Desde essa altura proliferaram pelo país várias unidades privadas de assistência médica
que configuram as diferentes tipologias estabelecidas por lei, que vão desde clínicas de
grande dimensão até pequenos postos médicos e de enfermagem, localizados
geralmente em bairros periféricos, passando por consultórios e centros médicos de
porte médio e com prestação razoável.
Se nos atermos, entretanto, à evolução dos principais indicadores sanitários desde essa
altura, facilmente concluiremos que a entrada do sector privado no “mercado” da saúde
no país, não trouxe benefícios substanciais aos cidadãos, em grande medida, porque o
acesso a estes serviços é ainda muito limitado, dada a incapacidade de muitos em
suportar financeiramente estes serviços. Mesmo entre aqueles que, de algum modo,
podem pagar estes serviços, estes não granjearam suficiente confiança, pois, ainda são
muitos os que recorrem ao estrangeiro em busca de cuidados de saúde, na medida em
que aí encontram uma relação preço/qualidade e custo/benefício bem mais vantajosa.

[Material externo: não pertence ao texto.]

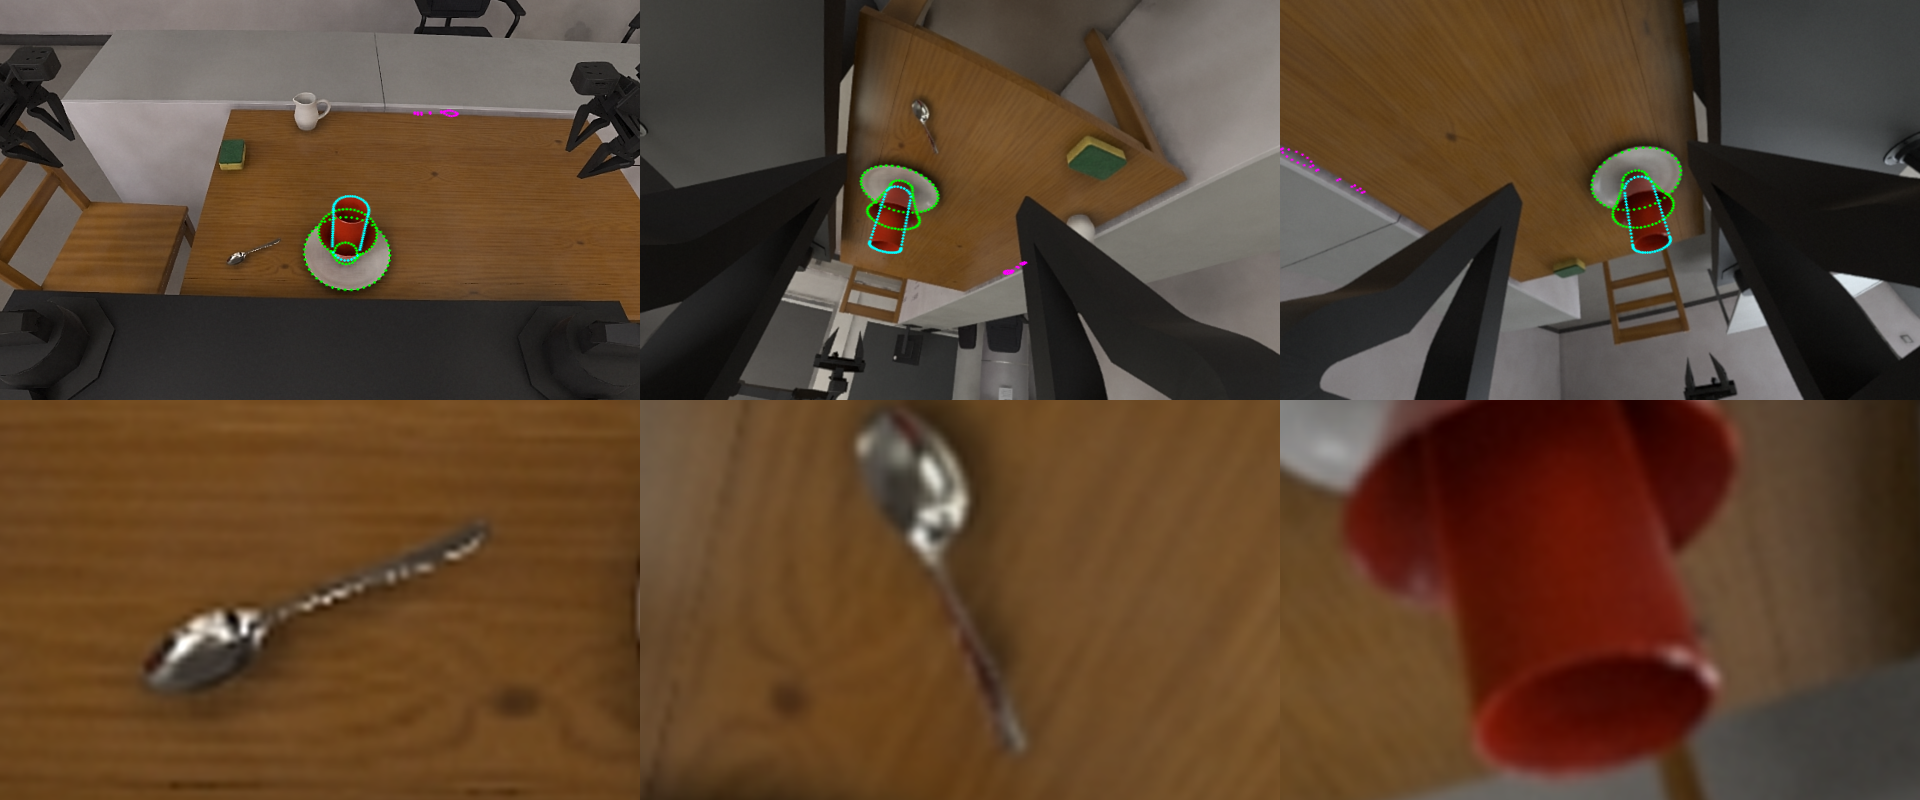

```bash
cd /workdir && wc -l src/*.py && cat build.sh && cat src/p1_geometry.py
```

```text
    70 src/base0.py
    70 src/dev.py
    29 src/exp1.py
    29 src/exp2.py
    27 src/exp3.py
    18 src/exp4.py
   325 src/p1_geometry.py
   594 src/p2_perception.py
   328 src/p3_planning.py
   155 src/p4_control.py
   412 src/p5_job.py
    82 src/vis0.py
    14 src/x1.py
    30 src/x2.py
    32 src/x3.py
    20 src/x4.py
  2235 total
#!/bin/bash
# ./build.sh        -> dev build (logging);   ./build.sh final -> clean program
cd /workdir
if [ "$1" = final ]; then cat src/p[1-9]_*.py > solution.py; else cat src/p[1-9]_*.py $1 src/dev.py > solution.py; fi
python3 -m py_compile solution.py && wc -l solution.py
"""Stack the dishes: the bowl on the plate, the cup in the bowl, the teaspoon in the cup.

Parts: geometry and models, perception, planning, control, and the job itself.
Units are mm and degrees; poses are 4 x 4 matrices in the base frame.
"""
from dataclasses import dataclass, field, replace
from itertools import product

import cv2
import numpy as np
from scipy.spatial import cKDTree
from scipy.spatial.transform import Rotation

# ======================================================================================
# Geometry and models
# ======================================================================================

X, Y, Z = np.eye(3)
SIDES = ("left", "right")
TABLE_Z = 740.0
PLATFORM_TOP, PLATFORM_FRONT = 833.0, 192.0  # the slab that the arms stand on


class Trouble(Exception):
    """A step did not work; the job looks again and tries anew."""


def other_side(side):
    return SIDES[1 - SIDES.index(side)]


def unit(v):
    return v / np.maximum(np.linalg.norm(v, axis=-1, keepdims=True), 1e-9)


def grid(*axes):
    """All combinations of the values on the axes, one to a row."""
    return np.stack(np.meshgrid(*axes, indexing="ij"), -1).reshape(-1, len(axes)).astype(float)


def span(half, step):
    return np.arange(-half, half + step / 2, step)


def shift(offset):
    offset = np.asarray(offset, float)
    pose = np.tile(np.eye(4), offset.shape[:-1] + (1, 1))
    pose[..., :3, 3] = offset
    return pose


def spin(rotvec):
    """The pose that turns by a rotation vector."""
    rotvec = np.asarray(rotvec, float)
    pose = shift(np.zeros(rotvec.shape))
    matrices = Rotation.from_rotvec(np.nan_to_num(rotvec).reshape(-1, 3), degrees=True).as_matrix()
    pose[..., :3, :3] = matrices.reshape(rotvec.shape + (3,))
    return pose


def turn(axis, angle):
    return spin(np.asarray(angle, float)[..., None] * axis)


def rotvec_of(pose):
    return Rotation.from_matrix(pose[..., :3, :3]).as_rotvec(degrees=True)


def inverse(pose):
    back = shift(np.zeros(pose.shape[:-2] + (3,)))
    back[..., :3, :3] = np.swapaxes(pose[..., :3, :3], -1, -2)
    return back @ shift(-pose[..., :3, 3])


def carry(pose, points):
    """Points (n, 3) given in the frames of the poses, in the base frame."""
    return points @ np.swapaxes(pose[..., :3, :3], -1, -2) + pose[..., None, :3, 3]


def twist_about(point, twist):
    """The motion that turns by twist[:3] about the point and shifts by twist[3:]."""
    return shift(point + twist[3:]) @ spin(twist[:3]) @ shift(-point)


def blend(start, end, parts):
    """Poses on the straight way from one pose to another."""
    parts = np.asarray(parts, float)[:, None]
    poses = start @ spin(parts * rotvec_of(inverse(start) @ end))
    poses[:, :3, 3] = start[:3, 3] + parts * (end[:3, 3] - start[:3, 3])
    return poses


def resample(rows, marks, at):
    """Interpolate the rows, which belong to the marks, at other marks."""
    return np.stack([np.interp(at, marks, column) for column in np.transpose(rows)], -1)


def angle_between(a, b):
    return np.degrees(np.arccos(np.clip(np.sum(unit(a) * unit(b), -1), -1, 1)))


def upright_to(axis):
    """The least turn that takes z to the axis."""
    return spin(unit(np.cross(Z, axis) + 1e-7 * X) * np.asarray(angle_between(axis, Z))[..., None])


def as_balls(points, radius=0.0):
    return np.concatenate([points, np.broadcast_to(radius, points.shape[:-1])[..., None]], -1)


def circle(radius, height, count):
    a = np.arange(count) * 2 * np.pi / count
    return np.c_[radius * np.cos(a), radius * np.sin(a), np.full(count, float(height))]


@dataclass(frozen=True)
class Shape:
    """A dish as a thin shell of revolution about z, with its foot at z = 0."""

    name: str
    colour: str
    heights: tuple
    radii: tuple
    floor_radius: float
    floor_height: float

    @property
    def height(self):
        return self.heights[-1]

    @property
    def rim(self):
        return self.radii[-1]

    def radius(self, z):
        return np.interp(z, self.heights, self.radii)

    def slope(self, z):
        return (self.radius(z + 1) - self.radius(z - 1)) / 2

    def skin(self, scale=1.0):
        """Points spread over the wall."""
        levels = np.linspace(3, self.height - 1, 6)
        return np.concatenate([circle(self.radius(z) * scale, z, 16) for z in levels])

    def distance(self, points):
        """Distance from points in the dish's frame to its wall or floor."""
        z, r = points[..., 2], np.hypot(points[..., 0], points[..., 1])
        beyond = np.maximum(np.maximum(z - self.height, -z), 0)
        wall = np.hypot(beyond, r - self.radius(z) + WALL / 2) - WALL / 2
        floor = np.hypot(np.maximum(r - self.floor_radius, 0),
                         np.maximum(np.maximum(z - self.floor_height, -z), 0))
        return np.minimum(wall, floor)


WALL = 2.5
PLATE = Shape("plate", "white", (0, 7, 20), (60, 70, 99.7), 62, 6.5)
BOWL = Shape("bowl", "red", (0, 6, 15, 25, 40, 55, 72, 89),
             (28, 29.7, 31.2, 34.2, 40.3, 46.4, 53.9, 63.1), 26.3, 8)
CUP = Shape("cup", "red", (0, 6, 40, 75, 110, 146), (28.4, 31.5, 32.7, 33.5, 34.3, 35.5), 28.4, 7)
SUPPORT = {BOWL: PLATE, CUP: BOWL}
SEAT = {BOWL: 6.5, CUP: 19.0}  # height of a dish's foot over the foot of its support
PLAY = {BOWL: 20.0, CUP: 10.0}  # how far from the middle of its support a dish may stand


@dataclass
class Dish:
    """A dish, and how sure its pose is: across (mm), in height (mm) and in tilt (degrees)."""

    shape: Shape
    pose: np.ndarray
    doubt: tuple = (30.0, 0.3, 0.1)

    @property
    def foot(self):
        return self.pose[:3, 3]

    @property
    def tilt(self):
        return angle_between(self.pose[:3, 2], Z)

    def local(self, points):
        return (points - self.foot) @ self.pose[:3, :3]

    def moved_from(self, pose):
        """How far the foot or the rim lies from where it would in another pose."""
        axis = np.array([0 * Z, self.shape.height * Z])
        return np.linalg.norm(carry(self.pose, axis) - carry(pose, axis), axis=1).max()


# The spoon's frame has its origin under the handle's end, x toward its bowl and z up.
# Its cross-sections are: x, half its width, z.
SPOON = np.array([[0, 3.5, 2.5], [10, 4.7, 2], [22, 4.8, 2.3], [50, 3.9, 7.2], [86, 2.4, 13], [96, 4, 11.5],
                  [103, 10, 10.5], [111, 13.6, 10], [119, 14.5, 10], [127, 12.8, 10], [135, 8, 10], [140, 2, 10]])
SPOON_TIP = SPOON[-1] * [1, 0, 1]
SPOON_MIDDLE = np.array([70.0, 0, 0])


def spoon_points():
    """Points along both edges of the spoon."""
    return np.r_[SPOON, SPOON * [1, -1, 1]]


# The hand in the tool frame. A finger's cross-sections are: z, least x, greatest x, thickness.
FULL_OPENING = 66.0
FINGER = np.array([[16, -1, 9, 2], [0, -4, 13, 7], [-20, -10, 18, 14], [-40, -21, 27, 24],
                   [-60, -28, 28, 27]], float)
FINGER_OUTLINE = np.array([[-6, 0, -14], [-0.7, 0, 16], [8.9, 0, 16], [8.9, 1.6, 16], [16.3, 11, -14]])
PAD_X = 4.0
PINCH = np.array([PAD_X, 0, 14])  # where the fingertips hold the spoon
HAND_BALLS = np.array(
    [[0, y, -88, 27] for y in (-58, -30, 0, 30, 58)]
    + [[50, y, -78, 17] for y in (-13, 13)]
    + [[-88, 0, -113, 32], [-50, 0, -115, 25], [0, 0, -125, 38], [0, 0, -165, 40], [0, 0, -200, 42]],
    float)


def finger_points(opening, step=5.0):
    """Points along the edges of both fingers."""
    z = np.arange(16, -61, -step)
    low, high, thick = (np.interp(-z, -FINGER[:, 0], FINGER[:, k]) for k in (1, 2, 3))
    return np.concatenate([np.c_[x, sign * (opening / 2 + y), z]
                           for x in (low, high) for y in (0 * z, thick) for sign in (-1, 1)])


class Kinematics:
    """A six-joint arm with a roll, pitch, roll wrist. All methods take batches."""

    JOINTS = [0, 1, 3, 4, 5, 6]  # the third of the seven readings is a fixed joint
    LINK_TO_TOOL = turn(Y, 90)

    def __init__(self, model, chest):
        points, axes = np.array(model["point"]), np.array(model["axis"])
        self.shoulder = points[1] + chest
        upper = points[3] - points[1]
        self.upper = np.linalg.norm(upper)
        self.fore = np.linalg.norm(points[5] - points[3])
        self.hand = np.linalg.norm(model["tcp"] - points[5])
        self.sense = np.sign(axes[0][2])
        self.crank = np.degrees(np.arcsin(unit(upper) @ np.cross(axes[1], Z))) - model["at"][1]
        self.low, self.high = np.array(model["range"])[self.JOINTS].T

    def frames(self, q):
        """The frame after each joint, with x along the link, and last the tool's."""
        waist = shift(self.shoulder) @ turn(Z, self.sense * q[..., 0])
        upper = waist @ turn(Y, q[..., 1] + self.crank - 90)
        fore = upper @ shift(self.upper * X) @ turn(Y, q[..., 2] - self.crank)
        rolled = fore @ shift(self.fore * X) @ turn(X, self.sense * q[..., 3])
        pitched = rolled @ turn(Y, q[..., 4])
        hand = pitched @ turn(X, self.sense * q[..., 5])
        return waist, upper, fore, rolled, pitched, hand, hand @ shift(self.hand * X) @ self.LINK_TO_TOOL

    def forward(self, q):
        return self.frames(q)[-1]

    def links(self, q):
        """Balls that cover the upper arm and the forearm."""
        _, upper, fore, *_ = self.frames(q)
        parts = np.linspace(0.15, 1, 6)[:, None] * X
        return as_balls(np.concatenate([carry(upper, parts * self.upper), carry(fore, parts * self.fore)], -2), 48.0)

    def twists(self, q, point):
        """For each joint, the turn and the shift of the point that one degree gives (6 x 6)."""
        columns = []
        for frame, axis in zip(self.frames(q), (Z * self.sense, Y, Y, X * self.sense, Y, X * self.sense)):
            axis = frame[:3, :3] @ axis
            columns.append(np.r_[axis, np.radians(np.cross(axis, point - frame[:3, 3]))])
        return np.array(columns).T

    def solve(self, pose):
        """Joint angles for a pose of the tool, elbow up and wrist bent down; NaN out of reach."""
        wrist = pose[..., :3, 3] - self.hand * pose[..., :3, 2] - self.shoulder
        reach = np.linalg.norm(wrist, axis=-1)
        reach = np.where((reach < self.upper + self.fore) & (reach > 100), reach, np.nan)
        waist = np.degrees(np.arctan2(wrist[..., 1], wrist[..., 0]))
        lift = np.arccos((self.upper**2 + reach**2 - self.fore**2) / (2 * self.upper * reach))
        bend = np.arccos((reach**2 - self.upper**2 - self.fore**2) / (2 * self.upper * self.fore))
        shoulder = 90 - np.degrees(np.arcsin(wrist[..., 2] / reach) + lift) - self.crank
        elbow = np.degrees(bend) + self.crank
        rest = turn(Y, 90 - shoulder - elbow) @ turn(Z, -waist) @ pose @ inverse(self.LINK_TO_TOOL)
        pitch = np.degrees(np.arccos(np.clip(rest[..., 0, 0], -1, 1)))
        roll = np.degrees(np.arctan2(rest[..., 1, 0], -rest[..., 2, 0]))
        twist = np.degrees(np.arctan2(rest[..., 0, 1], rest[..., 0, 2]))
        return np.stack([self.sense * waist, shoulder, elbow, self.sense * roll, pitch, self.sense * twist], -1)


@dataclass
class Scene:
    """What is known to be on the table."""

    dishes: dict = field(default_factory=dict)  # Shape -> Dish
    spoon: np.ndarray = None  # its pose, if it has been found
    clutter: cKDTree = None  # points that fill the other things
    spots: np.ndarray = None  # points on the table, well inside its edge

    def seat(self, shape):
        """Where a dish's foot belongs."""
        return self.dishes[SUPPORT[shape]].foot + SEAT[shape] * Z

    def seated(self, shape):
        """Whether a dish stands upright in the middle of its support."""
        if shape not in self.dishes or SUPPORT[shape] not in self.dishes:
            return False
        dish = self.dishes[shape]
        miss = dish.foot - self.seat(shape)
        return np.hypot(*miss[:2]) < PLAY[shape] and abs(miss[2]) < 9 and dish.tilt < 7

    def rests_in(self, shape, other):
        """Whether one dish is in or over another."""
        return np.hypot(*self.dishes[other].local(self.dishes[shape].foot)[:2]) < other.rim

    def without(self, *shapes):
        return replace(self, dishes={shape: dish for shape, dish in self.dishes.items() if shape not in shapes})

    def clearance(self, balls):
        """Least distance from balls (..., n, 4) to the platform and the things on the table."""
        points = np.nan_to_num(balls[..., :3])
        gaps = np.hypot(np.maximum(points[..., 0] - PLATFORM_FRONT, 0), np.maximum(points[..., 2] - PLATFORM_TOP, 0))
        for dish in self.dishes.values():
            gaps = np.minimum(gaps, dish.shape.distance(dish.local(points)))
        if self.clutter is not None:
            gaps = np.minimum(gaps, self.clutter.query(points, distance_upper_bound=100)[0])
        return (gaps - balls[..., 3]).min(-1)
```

Neste particular, convém frisar que mesmo a vizinha Namíbia parece oferecer vantagens
comparativas bem maiores em relação a Angola, sendo muitos os angolanos que com
frequência recorrem ao país vizinho em busca de cuidados médicos. Tratam-se não
apenas de residentes em províncias fronteiriças, mas também provenientes de áreas
mais interiorizadas e mesmo de Luanda onde a oferta privada é importante.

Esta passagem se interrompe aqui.